THAT OLD WORKHORSE 'RELIGION'
In the mid sixties I took an elective unit at university, while I was studying history and philosophy; it was in comparative religion. According to Carl Raschke in his article "Theorizing Religion at the turn of the Millennium," the study of religion only emerged as an academic field at universities in the late 1960s. After thirty years as an academic subject the field is now going through a crisis. Arising out of confessional and sectarian approaches to religion, out of comparativism and classical anthropology, out of the writings of Paul Tillich, Mircea Eliade and Clifford Geertz it was fuelled by the New Age movement and its curious contemporary syncretism.

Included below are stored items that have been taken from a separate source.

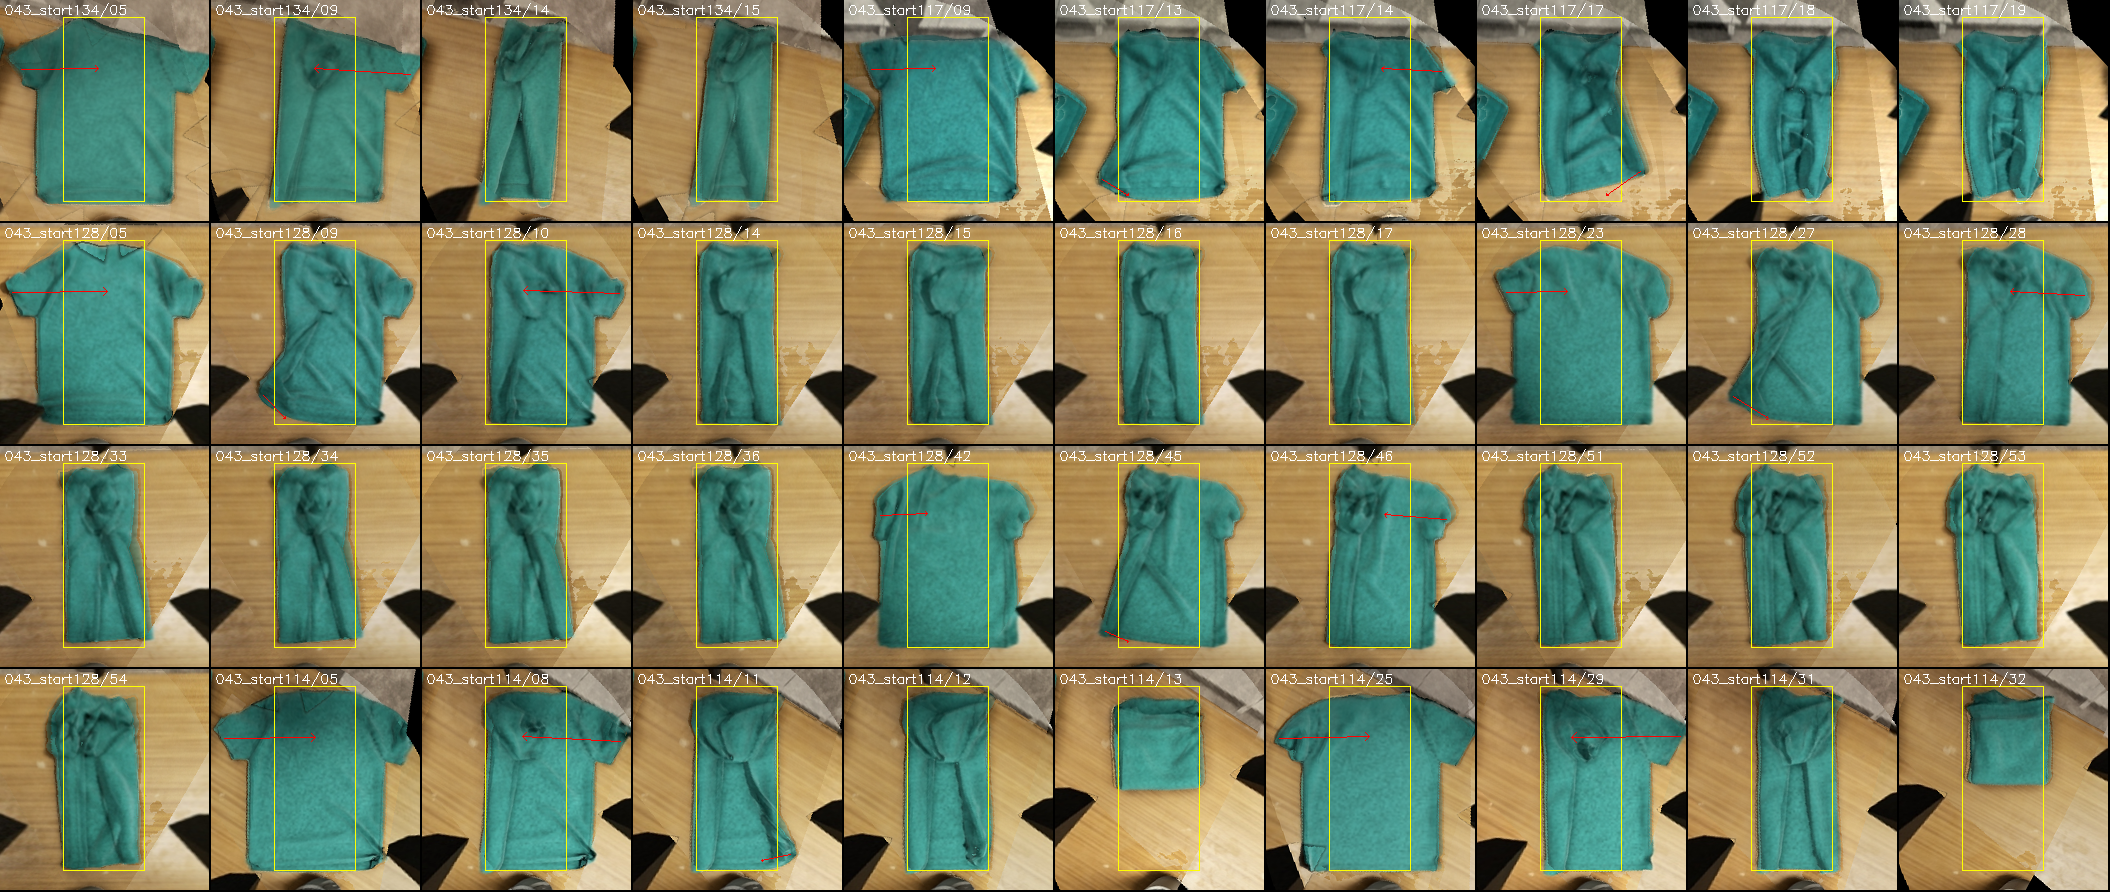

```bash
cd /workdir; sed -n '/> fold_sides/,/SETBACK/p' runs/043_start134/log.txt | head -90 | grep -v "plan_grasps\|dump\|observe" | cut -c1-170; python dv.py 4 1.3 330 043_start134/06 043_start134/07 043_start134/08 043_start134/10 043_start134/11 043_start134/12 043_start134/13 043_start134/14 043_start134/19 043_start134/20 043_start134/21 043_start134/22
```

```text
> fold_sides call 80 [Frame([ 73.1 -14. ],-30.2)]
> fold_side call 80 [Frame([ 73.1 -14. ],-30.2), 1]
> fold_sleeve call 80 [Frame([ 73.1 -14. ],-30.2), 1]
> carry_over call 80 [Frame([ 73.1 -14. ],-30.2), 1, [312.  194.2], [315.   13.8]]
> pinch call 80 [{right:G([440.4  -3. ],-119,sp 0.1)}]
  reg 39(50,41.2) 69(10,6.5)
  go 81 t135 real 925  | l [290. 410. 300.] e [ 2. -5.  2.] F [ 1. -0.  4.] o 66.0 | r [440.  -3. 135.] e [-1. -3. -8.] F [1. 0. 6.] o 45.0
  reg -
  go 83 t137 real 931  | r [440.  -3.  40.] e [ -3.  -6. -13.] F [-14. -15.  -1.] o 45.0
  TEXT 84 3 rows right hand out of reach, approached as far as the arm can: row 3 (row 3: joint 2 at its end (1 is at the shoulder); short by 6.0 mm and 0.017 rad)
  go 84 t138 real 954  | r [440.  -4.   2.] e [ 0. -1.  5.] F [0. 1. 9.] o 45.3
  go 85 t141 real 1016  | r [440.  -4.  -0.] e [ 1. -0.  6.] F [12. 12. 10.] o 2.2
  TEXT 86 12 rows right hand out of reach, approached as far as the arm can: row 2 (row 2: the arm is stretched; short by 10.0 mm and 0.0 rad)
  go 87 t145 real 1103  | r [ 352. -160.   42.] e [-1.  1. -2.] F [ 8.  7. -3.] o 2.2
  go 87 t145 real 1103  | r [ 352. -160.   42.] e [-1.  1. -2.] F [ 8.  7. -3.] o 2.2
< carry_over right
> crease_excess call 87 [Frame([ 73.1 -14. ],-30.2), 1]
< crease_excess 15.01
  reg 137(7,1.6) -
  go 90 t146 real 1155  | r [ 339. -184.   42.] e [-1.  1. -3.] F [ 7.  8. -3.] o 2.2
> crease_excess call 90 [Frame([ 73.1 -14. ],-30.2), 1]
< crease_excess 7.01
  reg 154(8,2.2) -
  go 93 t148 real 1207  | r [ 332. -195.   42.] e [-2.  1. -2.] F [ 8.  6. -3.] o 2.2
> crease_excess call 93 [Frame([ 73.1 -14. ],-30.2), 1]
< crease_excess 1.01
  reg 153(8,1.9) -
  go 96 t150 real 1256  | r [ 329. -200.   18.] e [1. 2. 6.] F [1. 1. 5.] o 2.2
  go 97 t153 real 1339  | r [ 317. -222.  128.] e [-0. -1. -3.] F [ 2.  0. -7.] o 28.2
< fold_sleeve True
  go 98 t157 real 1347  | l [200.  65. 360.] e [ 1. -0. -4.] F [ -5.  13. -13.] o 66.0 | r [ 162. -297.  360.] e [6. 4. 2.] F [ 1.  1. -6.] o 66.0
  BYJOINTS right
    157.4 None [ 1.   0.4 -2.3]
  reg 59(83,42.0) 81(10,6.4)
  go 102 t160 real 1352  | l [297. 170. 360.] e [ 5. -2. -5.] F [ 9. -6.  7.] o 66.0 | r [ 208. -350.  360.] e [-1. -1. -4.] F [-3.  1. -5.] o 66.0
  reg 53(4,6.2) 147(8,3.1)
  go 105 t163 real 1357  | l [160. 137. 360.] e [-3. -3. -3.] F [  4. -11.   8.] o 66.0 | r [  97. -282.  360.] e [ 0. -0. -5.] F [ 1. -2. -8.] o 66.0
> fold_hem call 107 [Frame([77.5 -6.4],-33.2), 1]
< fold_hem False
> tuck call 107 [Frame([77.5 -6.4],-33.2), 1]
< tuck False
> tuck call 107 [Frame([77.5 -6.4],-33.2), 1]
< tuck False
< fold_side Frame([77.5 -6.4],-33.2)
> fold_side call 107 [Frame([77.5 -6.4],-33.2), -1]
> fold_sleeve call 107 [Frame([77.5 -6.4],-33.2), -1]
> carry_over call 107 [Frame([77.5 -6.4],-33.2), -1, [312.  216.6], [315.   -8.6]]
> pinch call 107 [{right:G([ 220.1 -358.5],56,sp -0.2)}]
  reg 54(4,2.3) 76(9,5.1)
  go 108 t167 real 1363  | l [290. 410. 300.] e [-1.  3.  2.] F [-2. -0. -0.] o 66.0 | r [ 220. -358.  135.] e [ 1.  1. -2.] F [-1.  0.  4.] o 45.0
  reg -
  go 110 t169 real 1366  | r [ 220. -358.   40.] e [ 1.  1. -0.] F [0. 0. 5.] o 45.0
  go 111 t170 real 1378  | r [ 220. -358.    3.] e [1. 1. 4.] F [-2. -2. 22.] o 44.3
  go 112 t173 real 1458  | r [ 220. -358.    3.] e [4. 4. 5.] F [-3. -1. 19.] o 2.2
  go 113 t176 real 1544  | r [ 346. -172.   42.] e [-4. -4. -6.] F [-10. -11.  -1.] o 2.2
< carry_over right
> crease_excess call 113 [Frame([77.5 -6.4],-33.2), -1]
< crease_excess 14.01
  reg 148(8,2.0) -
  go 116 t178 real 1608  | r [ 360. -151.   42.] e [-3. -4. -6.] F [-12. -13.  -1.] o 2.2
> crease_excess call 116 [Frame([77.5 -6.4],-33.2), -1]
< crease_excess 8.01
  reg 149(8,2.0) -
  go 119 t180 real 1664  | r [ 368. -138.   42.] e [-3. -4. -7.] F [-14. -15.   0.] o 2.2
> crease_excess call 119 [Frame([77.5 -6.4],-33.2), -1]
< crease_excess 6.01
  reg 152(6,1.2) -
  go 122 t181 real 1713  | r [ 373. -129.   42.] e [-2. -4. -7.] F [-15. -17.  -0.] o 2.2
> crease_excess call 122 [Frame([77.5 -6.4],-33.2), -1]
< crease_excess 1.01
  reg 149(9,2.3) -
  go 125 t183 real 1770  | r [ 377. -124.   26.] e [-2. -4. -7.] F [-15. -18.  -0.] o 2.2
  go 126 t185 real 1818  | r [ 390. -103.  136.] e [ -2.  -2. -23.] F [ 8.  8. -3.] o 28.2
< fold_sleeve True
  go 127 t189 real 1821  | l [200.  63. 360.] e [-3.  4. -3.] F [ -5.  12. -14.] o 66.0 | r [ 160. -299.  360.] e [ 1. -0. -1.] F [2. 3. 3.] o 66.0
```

The study of religion has been a consortium of disparate intellectual agendas responding to an historically contingent set of market conditions. Now, Raschke states, after being sustained for all the years of my post-graduate life, 1967 to 2001, the academic study of religion cannot survive without sweeping changes. -Ron Price with thanks to Carl Raschke, Internet, 25 November 2001.
I got in early back then
as the study of religion
was finally respectable,
religious pluralism
at last a commitment,
but covert faith agendas
still competed with
scientific rigour.
Christianity was still
number one in this course,
as obvious as the nose on your face;
the guy who taught it
was a committed Christian
from the word go, I liked him
quite a nice chap, I thought.
Deregulating the market,
opening up to global competition,
the praxis and exposure
to a varied theological espousal
got off the ground,
but you had to watch for
that hidden confessional curriculum.
Then, there was that sweeping
efflorescence of definition;
an undemarcated topography
requiring a whole new direction
for that old workhorse 'religion.'
Always there would be questions,
always an angst for meanings,
always a totality of experience,
the aura, the patina, the introspection,
always the need for redemption,
always a resurrection of memory,
always the mythic and the mystical.
always there would be the need for limits.